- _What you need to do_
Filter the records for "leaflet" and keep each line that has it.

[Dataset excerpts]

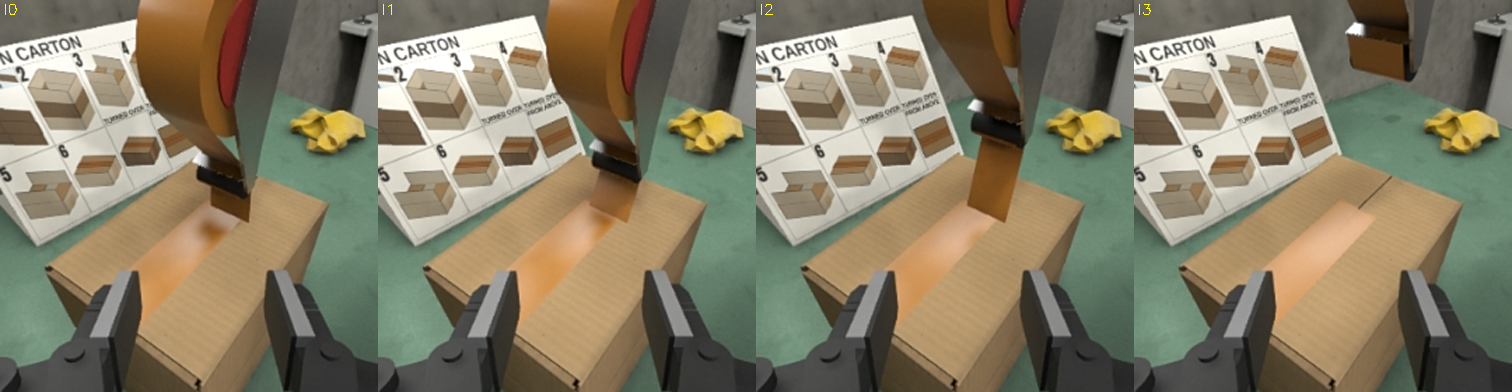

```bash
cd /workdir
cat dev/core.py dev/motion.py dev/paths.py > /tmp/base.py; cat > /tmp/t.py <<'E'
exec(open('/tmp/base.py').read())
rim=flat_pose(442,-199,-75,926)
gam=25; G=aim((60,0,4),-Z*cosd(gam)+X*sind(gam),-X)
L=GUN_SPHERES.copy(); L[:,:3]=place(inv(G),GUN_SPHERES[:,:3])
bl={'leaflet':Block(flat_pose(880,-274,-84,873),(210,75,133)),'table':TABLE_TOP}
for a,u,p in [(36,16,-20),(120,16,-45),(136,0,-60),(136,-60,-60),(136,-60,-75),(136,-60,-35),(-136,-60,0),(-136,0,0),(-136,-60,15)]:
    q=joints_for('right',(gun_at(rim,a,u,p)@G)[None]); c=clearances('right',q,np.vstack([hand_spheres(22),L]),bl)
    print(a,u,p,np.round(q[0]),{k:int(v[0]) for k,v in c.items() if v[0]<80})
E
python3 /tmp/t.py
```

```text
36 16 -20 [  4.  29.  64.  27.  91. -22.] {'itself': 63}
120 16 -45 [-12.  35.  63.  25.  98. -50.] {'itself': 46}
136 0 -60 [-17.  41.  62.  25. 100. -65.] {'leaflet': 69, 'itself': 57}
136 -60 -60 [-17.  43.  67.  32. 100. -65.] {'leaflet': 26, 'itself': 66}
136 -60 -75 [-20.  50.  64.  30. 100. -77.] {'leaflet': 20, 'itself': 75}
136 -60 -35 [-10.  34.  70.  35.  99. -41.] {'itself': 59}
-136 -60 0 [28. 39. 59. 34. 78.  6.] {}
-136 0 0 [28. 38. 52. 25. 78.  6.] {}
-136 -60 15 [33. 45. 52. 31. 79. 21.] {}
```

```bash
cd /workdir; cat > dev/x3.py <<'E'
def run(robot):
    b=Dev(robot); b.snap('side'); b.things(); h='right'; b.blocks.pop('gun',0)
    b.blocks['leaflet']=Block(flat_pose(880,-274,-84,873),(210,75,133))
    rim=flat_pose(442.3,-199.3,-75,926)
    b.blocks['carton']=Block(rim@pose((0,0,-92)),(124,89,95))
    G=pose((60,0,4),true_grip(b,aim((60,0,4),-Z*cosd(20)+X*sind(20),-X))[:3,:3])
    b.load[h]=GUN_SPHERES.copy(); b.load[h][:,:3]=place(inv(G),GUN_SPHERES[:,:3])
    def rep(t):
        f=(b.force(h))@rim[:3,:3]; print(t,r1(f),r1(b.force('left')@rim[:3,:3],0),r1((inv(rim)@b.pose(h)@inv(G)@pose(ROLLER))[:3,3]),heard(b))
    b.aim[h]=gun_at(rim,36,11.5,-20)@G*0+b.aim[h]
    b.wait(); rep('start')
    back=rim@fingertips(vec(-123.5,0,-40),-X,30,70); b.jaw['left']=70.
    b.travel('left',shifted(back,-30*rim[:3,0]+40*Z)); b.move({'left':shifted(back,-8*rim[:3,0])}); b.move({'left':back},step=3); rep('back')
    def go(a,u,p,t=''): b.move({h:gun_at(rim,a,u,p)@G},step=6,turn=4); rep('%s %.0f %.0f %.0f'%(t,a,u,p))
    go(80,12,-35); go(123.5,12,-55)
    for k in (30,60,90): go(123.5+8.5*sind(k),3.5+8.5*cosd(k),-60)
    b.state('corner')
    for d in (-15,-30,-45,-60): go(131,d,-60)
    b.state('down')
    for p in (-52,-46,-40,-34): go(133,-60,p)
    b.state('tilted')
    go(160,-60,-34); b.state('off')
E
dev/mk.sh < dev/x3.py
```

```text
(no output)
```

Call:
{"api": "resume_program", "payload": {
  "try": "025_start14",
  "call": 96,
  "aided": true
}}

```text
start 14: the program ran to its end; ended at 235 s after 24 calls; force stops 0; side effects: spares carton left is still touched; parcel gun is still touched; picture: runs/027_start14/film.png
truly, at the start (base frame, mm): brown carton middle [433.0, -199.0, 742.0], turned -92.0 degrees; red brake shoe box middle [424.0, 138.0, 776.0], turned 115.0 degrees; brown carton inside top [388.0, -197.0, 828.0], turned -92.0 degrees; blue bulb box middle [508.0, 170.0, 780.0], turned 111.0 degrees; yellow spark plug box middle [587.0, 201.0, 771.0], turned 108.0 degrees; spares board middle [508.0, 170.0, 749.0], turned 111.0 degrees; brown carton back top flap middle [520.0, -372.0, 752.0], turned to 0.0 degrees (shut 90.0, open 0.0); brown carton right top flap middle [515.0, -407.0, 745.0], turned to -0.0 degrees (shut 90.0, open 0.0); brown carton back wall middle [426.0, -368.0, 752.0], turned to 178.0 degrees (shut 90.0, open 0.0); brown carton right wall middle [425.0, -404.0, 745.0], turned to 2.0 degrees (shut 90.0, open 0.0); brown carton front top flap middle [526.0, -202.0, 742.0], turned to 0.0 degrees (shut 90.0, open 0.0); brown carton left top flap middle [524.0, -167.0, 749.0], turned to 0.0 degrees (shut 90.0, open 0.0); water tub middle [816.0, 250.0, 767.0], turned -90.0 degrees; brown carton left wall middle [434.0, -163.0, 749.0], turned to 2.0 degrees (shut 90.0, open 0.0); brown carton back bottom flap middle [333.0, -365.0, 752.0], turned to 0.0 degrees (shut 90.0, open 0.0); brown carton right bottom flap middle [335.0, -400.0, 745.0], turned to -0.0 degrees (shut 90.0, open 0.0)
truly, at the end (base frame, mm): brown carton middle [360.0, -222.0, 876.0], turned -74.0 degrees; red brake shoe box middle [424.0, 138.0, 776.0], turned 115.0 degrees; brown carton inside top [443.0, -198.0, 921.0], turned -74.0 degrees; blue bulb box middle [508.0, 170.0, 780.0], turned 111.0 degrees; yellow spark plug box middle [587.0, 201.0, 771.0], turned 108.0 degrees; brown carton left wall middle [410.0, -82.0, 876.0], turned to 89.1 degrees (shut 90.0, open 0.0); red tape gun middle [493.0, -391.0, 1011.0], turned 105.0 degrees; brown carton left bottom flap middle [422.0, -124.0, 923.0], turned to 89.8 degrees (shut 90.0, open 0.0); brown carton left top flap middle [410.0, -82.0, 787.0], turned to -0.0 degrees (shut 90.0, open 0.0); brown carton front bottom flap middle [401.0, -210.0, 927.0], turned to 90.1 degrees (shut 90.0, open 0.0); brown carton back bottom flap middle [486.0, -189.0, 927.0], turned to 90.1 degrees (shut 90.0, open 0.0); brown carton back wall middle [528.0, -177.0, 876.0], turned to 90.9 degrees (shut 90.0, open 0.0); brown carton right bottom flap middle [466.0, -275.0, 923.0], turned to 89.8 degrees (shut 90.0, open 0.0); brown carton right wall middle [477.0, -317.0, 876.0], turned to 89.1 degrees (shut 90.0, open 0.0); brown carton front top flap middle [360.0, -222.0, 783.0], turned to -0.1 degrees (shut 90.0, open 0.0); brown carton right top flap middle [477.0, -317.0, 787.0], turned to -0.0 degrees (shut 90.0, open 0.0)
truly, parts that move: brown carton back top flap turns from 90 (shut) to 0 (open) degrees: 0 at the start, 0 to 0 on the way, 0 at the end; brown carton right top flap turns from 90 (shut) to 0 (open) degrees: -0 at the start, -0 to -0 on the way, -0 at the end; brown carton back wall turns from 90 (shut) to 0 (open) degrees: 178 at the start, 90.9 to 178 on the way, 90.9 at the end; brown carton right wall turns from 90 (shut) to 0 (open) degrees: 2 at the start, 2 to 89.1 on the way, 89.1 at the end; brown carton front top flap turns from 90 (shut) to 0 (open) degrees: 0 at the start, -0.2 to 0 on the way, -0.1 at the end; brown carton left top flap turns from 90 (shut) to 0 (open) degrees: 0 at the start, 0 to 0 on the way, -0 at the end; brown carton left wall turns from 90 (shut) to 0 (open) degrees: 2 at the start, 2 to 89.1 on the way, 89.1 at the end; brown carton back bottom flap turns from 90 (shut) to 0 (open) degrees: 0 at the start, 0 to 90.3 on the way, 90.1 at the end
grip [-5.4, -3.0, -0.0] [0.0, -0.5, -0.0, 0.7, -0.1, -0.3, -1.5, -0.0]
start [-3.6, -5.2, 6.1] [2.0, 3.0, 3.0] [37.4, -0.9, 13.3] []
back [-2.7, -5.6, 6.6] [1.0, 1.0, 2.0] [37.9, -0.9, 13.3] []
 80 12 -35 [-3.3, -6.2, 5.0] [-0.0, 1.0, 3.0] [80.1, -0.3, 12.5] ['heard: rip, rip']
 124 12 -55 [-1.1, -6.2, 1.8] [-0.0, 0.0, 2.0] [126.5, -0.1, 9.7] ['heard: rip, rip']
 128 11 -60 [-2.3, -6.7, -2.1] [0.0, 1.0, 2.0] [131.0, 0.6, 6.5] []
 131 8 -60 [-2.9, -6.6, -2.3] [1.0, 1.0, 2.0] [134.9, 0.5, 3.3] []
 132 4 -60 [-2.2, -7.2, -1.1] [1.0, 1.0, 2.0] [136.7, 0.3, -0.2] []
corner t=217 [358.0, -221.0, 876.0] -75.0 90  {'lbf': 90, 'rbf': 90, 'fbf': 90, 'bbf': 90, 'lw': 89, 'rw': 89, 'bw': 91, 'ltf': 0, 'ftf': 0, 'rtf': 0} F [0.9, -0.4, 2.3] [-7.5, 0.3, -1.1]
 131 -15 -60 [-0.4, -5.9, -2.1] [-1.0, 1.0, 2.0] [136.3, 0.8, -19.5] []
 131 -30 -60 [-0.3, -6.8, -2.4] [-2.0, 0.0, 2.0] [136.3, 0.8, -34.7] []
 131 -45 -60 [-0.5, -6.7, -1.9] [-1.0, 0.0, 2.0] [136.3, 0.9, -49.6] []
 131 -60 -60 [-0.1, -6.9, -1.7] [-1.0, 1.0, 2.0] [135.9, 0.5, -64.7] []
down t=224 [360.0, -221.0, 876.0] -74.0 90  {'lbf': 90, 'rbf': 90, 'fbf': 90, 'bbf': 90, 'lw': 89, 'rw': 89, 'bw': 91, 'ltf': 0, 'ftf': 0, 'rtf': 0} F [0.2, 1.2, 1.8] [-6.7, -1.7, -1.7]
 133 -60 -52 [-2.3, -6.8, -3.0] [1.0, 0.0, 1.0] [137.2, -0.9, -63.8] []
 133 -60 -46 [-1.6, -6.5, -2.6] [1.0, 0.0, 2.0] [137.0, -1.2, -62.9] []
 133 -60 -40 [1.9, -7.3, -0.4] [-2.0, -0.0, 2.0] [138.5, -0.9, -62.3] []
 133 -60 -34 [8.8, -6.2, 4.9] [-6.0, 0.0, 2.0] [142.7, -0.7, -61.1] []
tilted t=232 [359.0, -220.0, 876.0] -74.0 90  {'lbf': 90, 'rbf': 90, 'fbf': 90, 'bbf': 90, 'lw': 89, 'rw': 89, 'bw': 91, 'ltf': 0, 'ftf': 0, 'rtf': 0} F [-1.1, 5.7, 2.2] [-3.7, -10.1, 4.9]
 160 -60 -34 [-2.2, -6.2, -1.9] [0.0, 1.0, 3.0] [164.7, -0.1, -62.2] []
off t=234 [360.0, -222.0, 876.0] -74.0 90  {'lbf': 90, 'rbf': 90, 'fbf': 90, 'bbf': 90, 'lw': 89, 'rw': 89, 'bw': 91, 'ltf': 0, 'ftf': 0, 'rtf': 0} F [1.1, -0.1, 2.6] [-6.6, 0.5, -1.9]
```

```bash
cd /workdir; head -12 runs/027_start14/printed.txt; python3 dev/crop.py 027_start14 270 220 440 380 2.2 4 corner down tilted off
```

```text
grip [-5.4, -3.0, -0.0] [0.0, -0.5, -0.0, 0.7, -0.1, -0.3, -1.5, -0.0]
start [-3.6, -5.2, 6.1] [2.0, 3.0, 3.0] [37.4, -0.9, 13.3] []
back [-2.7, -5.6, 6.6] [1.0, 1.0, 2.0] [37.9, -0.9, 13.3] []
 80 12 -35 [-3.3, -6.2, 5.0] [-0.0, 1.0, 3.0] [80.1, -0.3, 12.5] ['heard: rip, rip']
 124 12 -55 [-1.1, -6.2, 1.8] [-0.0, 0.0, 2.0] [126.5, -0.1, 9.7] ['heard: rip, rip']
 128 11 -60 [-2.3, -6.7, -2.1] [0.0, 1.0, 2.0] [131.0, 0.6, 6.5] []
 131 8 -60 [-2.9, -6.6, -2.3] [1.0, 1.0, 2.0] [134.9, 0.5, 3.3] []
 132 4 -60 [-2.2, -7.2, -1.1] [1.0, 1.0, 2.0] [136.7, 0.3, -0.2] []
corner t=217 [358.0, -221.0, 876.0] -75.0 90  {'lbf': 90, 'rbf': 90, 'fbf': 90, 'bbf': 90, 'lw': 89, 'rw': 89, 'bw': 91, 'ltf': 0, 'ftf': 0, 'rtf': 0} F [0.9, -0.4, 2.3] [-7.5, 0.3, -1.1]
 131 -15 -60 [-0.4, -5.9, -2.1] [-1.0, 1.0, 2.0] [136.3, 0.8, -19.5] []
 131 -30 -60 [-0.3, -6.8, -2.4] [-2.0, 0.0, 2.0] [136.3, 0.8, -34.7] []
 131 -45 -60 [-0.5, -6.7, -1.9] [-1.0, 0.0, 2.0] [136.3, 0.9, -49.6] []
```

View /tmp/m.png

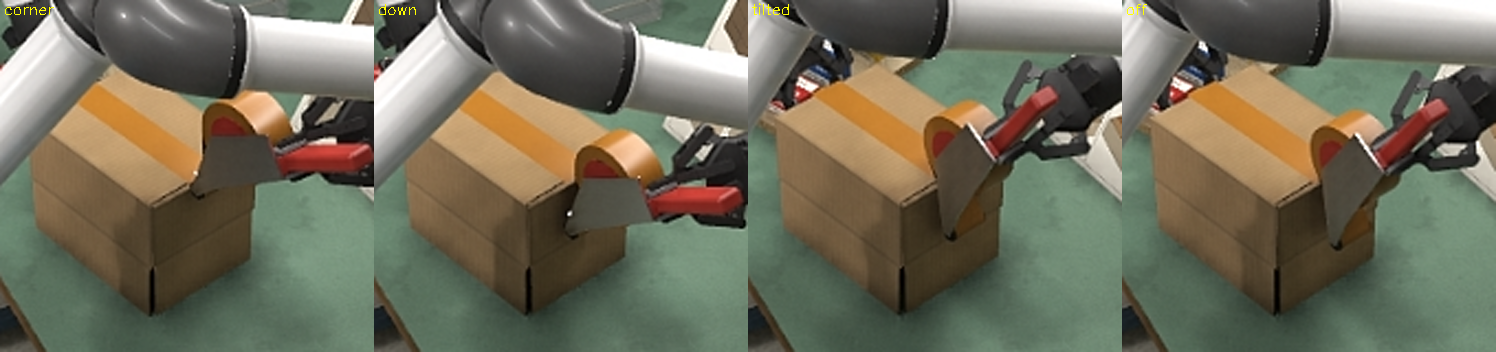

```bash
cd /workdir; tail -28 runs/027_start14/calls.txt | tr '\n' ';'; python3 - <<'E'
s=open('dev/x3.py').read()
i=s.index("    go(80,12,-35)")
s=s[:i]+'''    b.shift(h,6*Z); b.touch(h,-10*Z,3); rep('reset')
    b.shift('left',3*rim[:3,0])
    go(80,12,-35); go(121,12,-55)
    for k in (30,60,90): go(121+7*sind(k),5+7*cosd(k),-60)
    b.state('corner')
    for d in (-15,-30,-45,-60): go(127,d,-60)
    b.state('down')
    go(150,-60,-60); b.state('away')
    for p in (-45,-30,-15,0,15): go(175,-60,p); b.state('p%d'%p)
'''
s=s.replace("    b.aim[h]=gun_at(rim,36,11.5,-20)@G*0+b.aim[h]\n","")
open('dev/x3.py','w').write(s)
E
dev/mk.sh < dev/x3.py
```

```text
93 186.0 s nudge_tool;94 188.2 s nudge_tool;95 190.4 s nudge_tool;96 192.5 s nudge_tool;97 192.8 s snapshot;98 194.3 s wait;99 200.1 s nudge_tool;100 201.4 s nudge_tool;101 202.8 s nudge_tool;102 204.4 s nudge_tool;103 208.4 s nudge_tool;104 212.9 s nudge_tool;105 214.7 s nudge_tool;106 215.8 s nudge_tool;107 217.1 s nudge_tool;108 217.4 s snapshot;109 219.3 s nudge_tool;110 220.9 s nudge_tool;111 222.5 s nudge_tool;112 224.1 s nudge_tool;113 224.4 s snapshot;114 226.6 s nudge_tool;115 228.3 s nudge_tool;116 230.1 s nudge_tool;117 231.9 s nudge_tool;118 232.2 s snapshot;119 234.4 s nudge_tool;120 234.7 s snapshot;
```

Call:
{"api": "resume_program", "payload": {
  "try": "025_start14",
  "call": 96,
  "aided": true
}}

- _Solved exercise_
bl={'leaflet':Block(flat_pose(880,-274,-84,873),(210,75,133)),'table':TABLE_TOP}
136 0 -60 [-17.  41.  62.  25. 100. -65.] {'leaflet': 69, 'itself': 57}
136 -60 -60 [-17.  43.  67.  32. 100. -65.] {'leaflet': 26, 'itself': 66}
136 -60 -75 [-20.  50.  64.  30. 100. -77.] {'leaflet': 20, 'itself': 75}
    b.blocks['leaflet']=Block(flat_pose(880,-274,-84,873),(210,75,133))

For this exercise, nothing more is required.